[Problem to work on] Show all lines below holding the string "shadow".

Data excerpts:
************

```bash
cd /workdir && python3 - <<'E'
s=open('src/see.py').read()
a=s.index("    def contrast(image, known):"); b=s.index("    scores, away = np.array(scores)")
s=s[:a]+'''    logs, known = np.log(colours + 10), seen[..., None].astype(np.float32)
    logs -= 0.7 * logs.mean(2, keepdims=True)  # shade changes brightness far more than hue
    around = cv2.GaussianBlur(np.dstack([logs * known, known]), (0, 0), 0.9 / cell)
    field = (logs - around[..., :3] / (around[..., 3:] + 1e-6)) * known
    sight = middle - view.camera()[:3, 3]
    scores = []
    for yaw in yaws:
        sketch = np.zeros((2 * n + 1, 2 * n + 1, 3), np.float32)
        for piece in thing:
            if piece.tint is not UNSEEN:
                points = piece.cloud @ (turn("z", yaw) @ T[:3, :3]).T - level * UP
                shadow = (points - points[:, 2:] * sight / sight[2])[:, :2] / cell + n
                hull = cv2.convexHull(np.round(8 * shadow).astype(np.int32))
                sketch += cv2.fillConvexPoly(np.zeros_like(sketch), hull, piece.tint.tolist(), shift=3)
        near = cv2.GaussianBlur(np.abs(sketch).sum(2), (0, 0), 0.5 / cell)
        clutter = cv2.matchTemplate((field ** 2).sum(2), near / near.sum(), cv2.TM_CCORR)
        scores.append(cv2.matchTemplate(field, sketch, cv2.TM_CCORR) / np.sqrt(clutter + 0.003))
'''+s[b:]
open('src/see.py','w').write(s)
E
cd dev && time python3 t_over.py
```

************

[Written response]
                shadow = (points - points[:, 2:] * sight / sight[2])[:, :2] / cell + n
                hull = cv2.convexHull(np.round(8 * shadow).astype(np.int32))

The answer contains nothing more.